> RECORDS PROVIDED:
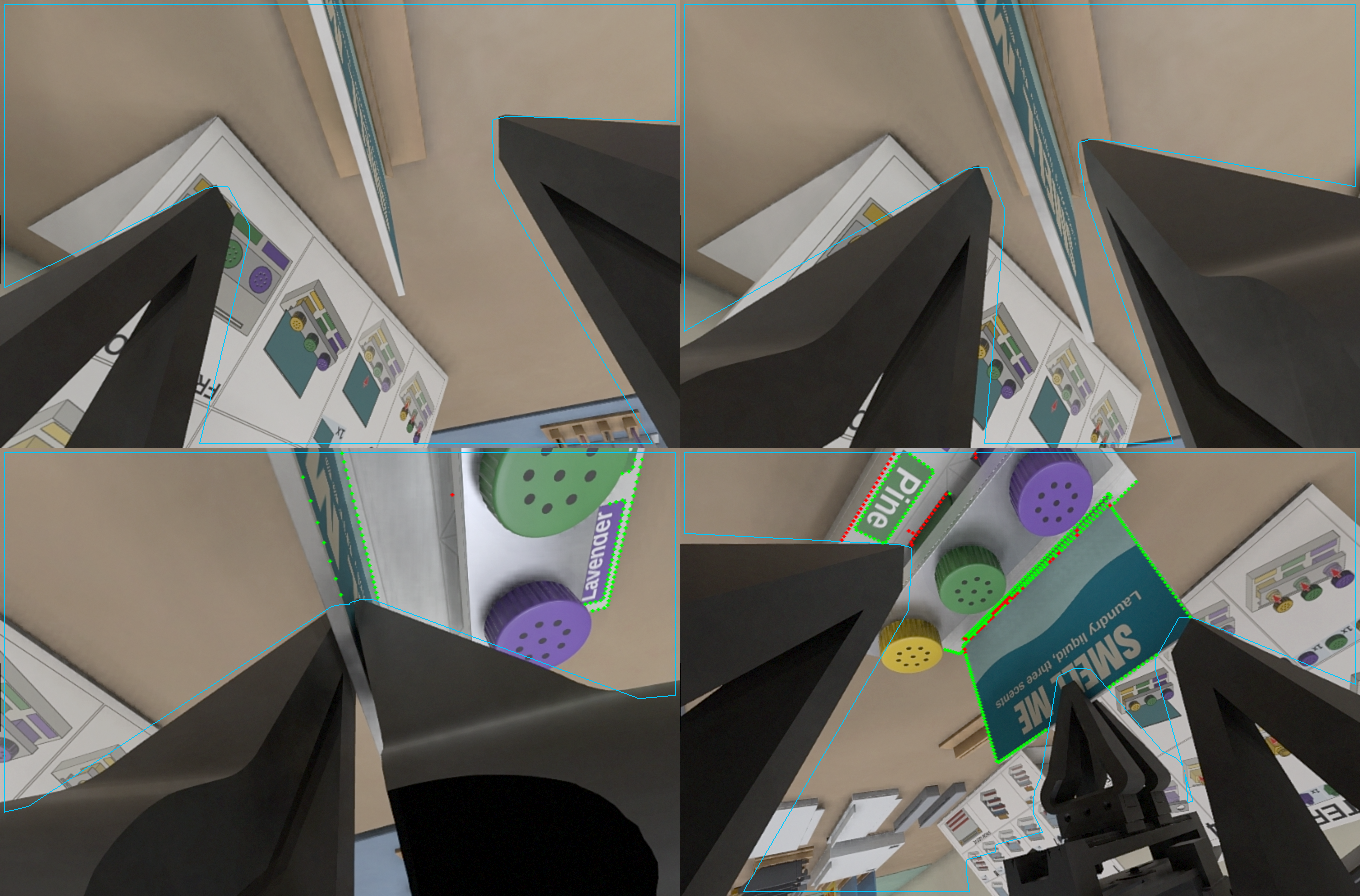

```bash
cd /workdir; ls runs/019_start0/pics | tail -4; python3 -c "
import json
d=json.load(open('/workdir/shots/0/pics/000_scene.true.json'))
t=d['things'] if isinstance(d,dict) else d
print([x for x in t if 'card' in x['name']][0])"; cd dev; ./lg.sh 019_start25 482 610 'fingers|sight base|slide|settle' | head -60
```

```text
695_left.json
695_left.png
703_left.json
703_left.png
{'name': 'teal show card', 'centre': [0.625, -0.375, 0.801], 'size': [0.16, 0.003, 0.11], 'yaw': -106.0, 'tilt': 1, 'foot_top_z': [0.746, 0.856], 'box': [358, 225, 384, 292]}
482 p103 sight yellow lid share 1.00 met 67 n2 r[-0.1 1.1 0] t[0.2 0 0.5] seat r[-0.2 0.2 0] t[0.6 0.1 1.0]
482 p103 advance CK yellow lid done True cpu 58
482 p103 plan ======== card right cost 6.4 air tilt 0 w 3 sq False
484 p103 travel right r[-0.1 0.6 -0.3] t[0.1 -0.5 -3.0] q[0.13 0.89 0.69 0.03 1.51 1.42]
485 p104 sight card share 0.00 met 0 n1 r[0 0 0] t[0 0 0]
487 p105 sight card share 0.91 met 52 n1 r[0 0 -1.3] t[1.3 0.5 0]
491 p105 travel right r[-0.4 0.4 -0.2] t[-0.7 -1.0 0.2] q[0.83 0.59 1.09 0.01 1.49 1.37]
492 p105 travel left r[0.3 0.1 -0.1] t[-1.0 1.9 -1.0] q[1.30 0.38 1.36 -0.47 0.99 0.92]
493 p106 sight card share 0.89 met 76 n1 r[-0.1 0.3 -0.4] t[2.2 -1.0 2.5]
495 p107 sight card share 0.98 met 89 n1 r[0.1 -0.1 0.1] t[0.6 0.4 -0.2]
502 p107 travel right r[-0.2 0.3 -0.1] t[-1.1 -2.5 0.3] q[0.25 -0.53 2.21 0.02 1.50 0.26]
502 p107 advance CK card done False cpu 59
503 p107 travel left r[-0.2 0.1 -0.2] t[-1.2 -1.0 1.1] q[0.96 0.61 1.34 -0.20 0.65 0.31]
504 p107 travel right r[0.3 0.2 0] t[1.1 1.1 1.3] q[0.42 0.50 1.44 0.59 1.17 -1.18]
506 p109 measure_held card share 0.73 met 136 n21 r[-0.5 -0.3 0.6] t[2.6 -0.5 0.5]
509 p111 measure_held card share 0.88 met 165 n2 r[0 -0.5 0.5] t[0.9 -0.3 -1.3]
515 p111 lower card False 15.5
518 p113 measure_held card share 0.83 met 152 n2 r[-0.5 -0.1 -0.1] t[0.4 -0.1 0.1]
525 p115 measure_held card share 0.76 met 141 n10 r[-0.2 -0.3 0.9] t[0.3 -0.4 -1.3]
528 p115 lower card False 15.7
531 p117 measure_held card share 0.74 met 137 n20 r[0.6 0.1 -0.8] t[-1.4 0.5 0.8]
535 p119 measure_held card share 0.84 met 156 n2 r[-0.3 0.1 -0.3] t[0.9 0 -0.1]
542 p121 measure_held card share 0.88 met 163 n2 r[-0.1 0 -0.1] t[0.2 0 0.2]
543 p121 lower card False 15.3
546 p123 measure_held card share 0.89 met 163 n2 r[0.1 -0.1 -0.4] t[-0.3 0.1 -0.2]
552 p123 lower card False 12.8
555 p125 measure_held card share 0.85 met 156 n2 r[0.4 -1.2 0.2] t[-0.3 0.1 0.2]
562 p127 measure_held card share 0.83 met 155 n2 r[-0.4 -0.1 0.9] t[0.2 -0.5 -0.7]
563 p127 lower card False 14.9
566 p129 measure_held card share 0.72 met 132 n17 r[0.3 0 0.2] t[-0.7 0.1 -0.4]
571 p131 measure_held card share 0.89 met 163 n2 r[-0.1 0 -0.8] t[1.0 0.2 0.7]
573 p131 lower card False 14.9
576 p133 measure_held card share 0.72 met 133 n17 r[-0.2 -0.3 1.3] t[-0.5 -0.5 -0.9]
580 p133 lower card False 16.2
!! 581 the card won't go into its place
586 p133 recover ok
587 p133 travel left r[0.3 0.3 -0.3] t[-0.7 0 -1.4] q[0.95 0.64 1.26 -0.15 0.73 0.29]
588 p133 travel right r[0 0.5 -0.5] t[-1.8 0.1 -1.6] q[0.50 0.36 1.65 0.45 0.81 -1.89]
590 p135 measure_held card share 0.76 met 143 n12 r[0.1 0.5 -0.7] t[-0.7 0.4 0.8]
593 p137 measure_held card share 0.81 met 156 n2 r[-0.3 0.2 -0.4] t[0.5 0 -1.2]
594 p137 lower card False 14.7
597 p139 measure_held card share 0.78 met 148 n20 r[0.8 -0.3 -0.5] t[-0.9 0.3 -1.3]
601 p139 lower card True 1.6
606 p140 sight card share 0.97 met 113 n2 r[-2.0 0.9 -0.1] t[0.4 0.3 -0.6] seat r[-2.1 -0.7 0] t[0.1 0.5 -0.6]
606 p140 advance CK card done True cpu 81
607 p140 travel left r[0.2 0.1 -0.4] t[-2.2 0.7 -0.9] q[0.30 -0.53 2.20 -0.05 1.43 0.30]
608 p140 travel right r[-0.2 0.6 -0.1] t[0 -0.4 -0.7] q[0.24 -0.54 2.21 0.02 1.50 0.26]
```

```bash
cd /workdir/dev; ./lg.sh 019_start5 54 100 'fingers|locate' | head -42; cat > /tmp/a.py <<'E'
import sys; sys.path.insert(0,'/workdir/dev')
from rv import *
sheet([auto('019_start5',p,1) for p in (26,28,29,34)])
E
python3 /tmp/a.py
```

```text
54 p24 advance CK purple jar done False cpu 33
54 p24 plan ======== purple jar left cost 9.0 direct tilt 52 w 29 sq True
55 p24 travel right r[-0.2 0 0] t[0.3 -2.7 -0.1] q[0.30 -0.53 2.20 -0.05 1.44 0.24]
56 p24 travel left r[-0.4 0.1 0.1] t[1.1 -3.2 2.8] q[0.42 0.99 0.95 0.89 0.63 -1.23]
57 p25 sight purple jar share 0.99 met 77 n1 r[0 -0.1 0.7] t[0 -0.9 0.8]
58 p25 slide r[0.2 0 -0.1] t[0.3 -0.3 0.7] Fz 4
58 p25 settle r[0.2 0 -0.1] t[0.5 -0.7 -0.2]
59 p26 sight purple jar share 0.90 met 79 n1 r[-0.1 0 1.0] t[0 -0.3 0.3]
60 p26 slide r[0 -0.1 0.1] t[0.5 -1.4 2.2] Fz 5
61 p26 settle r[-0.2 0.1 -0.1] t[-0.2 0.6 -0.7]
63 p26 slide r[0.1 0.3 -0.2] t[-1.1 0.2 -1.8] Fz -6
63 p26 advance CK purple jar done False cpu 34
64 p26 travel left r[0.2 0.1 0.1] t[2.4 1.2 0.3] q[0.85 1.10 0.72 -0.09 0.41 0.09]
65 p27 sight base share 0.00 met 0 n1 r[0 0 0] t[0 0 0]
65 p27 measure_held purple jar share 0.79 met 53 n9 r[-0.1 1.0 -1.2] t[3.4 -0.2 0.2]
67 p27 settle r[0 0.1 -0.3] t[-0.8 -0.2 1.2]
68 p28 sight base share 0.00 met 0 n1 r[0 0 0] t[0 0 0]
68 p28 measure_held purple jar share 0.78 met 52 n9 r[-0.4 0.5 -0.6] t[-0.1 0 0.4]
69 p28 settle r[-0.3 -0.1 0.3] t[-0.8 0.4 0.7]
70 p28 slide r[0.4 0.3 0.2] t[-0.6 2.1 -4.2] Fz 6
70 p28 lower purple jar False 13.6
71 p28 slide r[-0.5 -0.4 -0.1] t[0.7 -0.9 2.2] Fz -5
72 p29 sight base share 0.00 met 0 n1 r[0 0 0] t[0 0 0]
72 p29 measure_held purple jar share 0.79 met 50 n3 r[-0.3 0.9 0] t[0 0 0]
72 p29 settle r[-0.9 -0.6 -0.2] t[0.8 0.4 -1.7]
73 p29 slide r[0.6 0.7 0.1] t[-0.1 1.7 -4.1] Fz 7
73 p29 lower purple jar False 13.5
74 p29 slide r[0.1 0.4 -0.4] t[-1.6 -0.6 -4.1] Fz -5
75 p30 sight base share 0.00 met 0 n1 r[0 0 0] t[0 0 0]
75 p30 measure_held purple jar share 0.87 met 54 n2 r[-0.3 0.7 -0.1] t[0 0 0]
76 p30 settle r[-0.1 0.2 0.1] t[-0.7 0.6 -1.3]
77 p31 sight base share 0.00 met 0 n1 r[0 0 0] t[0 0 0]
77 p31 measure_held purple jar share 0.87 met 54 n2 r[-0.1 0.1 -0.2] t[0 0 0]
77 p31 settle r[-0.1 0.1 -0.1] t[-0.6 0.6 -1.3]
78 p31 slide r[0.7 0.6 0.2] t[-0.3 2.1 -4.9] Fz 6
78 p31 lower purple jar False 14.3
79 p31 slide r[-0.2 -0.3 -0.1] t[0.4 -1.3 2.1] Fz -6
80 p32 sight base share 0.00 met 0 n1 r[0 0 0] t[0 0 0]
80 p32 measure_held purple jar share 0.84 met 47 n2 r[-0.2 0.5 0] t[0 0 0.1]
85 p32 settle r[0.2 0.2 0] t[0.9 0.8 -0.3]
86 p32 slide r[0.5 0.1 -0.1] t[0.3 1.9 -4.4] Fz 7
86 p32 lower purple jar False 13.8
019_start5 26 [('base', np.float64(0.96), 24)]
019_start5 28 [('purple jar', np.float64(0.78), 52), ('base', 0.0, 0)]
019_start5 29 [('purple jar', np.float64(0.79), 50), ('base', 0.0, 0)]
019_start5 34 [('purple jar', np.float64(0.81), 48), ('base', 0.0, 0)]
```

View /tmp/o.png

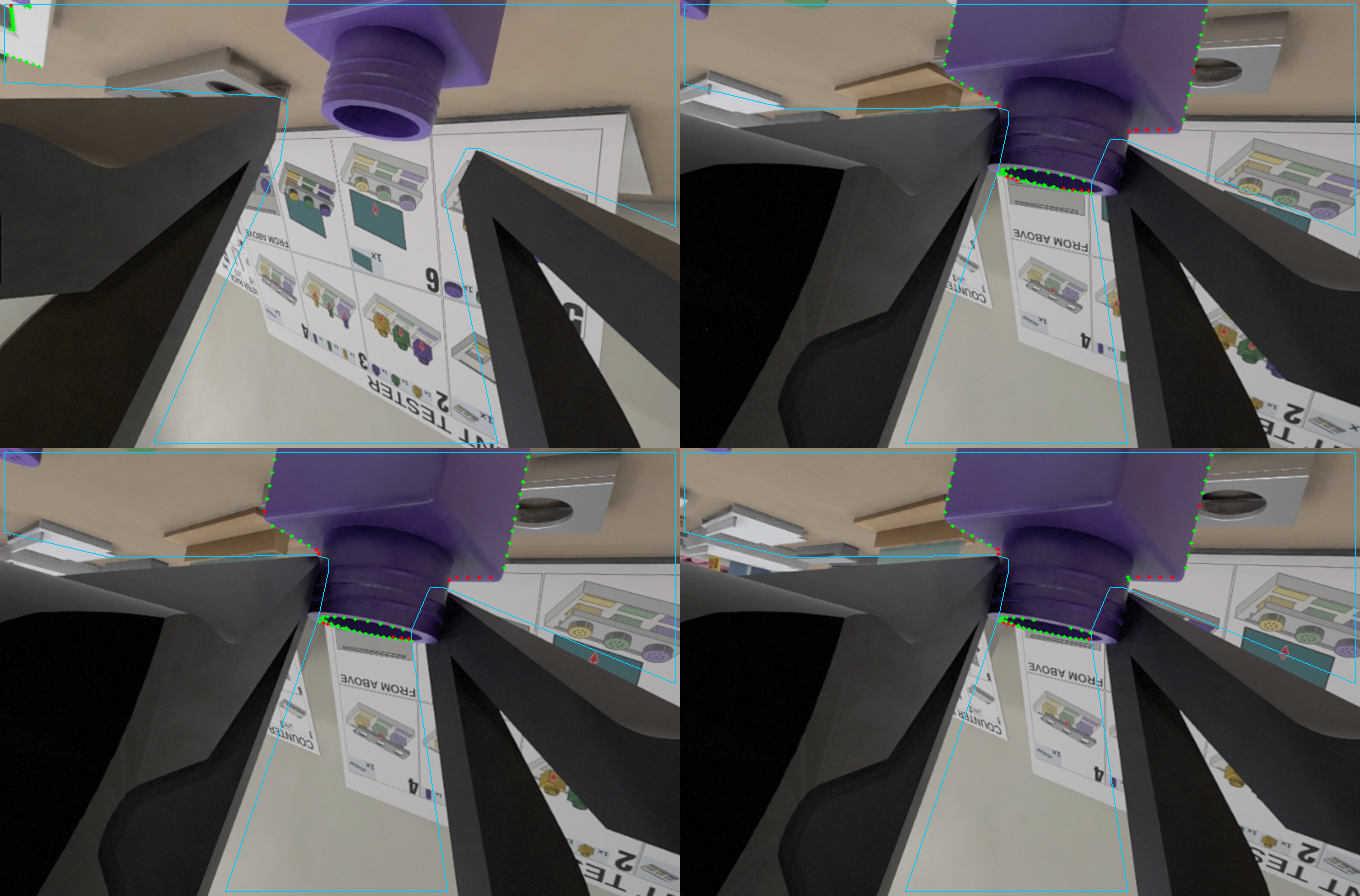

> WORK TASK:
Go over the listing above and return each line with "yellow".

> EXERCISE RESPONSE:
482 p103 sight yellow lid share 1.00 met 67 n2 r[-0.1 1.1 0] t[0.2 0 0.5] seat r[-0.2 0.2 0] t[0.6 0.1 1.0]
482 p103 advance CK yellow lid done True cpu 58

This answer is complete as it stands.